I agree with you there.

> 4. Fourth, religion means very little to me.

> I class myself as an agnostic and I inwardly rebel at people who tell me

> how to think and what to believe in. For me discovery of any idea worth

> believing in is a self discovery and enlightenment that we are all

> experiencing, and accepting blindly what someone tells us is not being

> true to yourself and is intellectually lazy. I have approached this by

> researching all the philosophical ideas and there is merit to some

> degree or other in many of them. There are many paths to the same truth

> in my opinion and how you get there is not as important as what you get

> out of the journey and the meaning it has for you. You must always have

> as the central theme to do no harm and treat others as you want to be

> treated. This is important when thinking about your family or others.

I agree with all that, too

> Because of the Aspergers, I have caused harm but it was due to

> unintended consequences. Having the diagnosis puts behaviours and

> consequences of them in the right context. It did for me.

But as far as my first wife and child were concerned, diagnosis came

decades too late in my case. I was already long divorced, made sure

I'd lost the child when grandchilden came along, and remarried by the

time I was diagnosed.

> In closing, I differ from your experience as I saw the children as

> positive influences in my life, but I was unable to be the ideal parent

> due to the Aspergers. If it was just me I would not have had kids, but

> my wife's happiness was more important and it was an absolute deal

> breaker if I had stopped her realising that.

In retrospect, a dealbreaker is what mine should have come to long

before it all got into this mess, But unfortunately the mess crept up

on me and I had no idea where it was all heading at the time.
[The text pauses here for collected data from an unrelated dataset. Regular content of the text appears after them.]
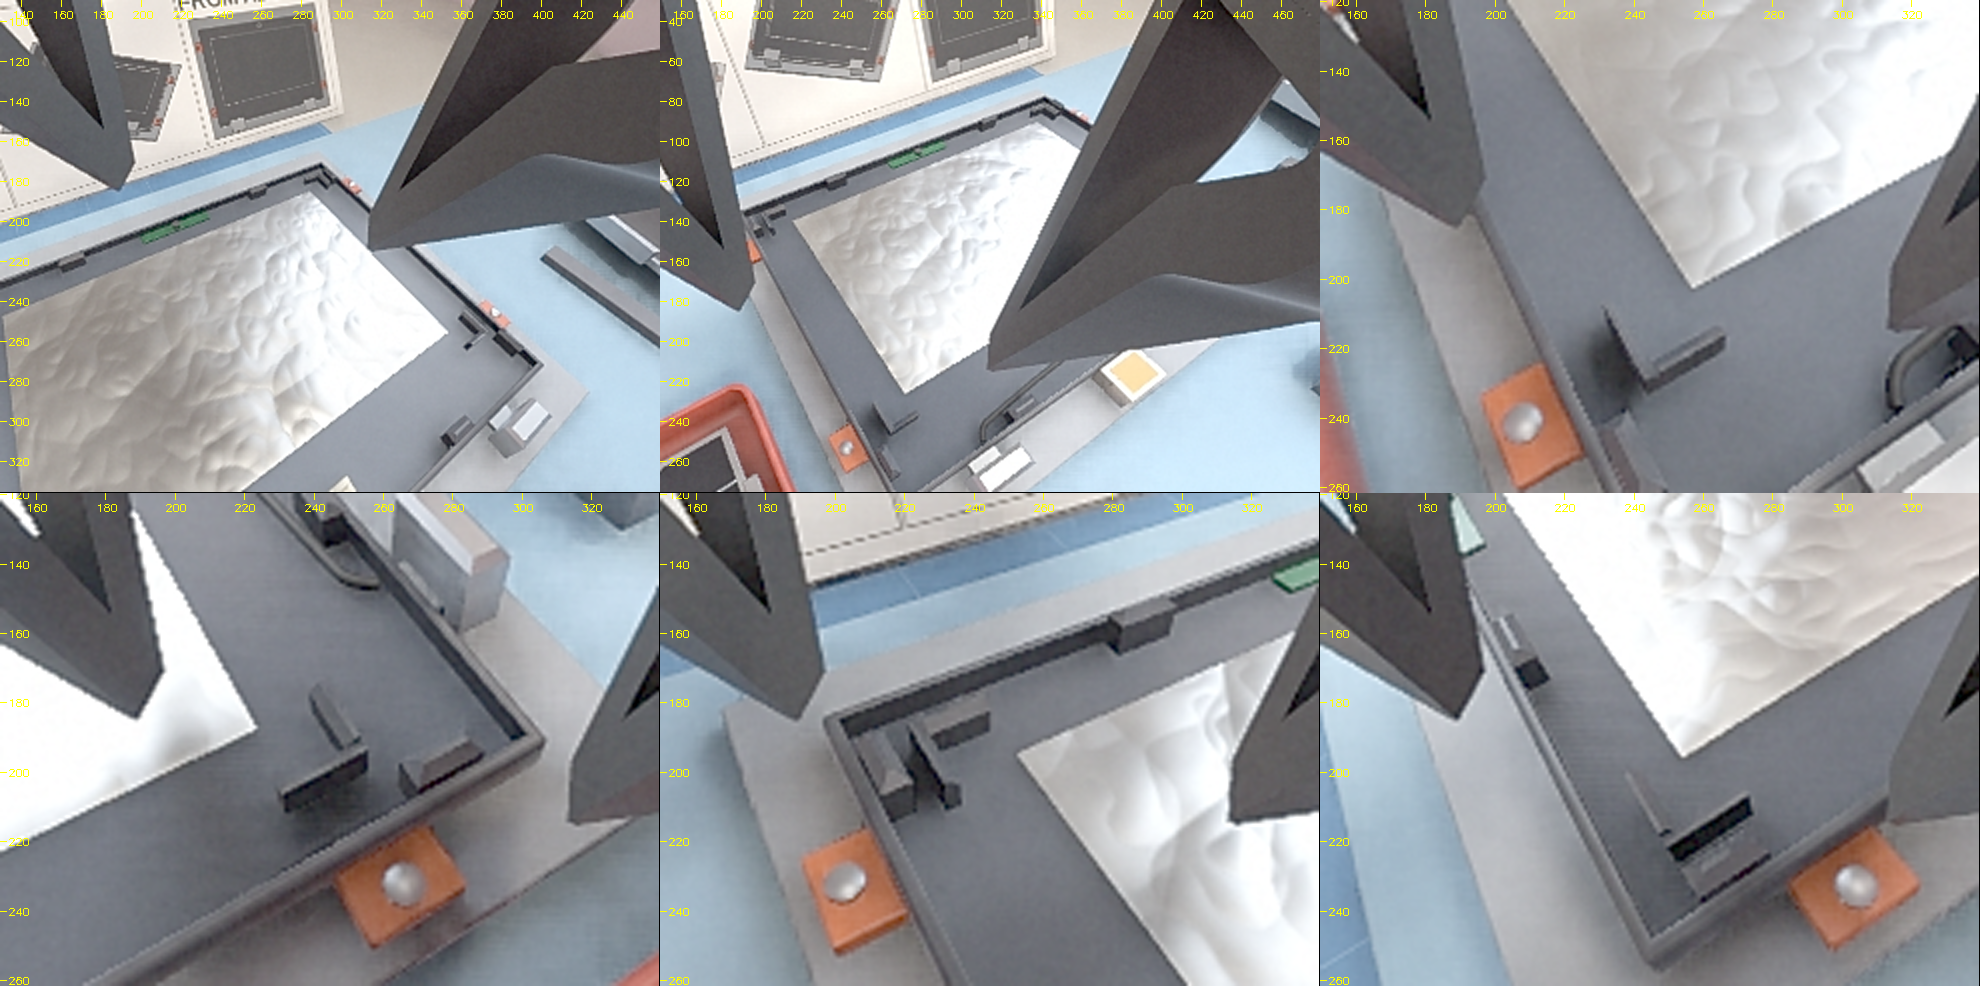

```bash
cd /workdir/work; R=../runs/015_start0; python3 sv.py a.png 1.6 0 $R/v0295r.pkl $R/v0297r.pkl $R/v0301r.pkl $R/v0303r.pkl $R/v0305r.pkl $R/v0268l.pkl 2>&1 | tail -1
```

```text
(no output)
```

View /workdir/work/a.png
> That said however, she had to bring them up more or less on her

> own as my parenting was haphazard and on my terms. My arrested

> emotional development is one of the major factors in this.
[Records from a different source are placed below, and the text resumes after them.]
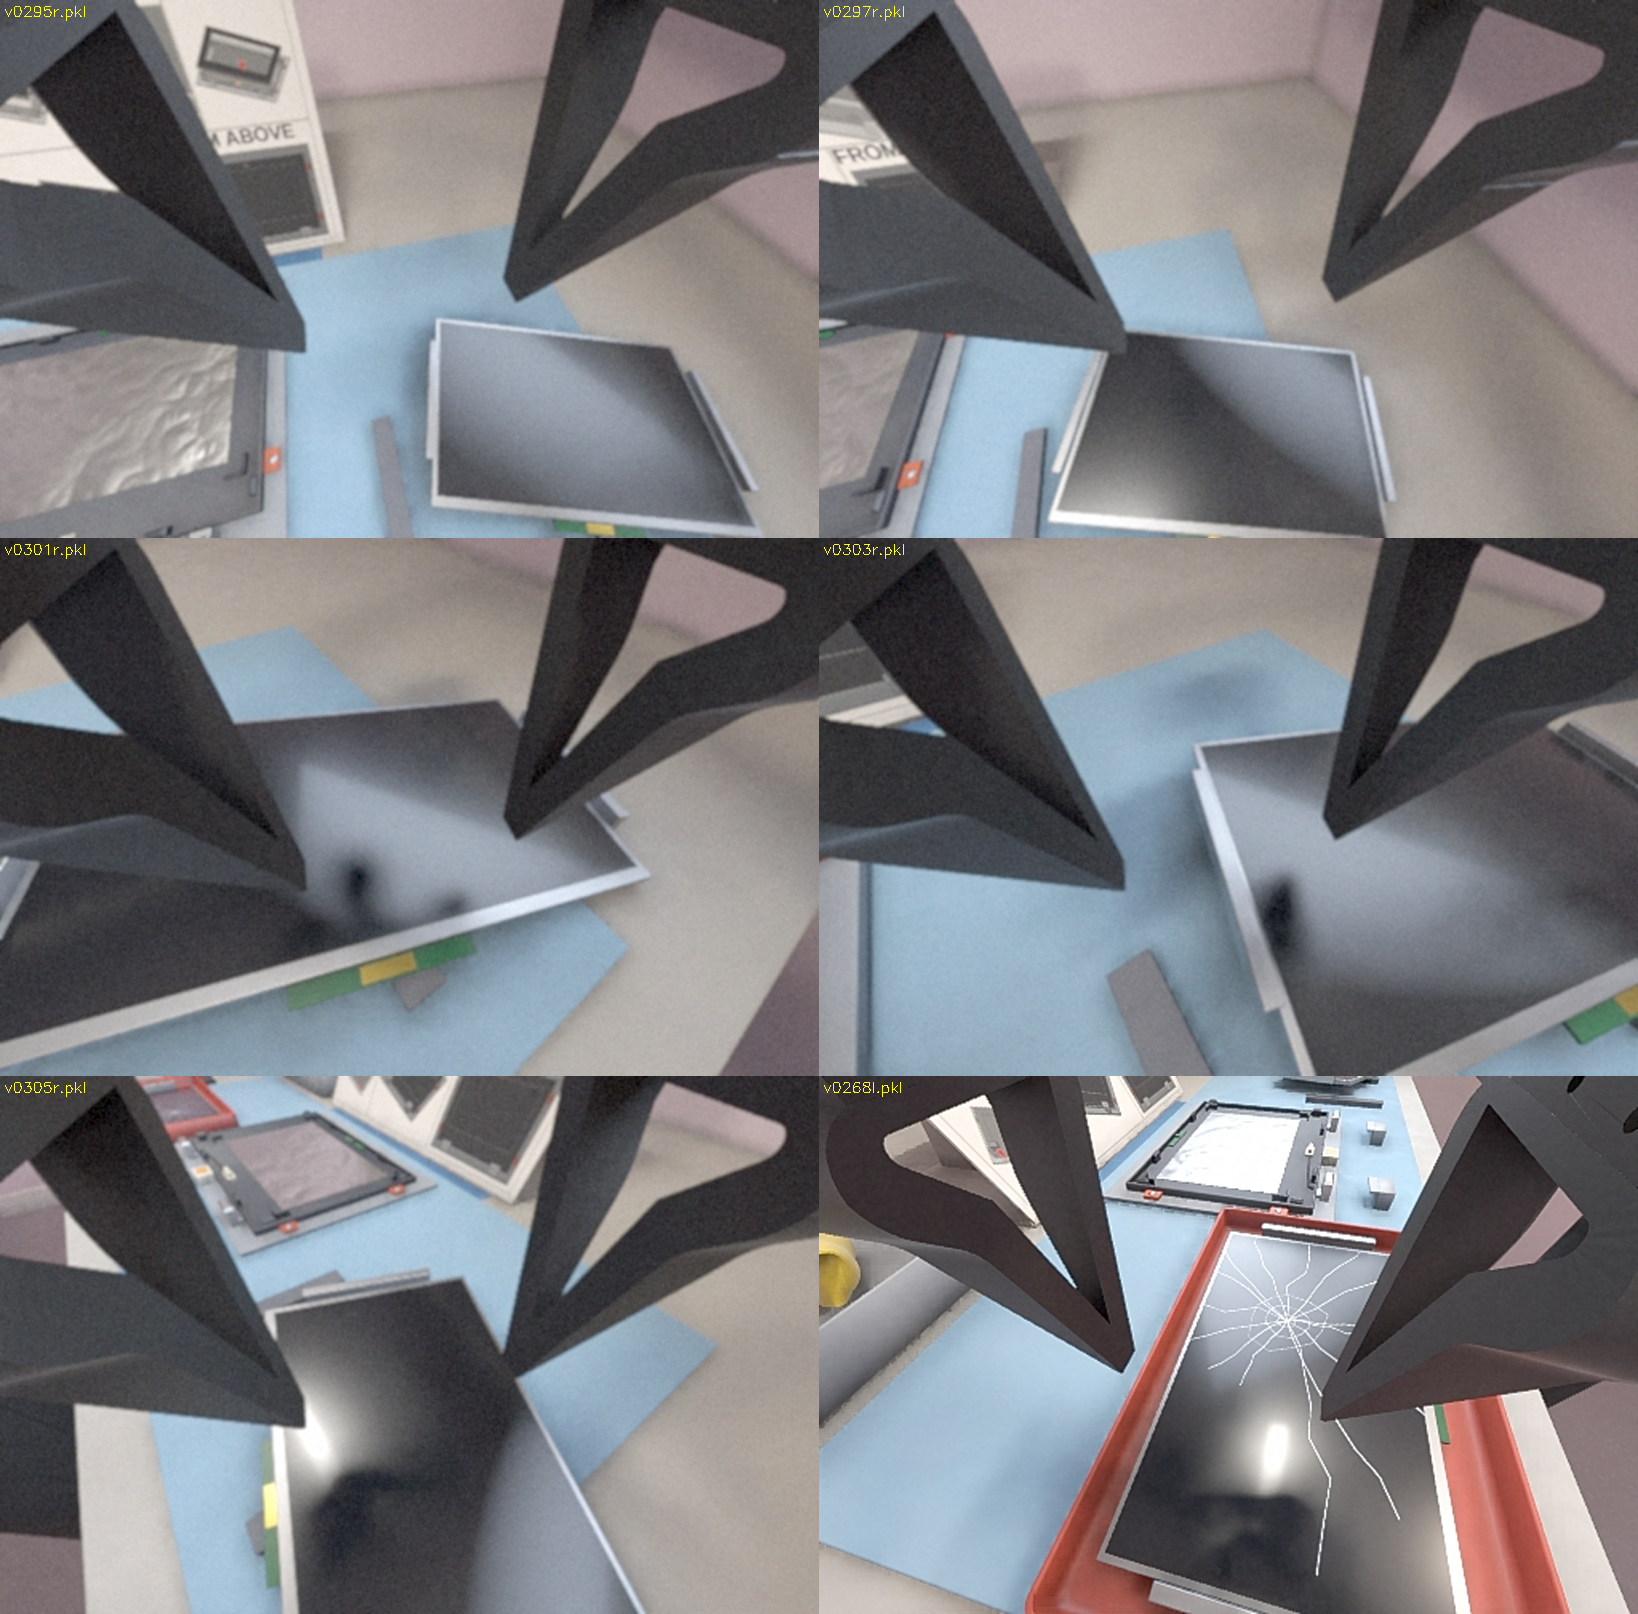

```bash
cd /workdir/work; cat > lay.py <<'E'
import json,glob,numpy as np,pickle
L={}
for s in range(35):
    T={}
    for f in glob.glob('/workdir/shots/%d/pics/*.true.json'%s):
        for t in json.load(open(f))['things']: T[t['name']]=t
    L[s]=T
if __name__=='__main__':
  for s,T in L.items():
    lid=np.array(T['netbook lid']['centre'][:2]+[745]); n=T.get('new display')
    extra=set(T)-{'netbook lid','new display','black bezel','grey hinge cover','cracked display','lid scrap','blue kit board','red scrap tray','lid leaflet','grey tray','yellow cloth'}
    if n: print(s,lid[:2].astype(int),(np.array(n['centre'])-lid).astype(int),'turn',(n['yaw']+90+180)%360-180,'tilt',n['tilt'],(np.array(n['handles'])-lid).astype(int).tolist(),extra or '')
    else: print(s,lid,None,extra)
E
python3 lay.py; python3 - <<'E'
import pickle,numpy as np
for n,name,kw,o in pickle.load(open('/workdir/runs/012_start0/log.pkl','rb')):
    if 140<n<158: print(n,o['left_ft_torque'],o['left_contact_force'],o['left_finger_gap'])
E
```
So you're blaming AS for being a less than perfect father, but it

doesn't sound all that bad to me. If I understand correctly you did a

helluva lot more than just be a sperm donor.

I suppose I can blame AS for failing to choose a suitable and compatible

partner in the first place. Funnily enough I have a dreamy belief that

if I'd found the right partner and we'd found unrequited love, I could

have gone to town in true Aspie fashion on the family project and made a

good Dad. Very easy to say that though, now that I'm safely way

beyond it ever happening in my lifetime.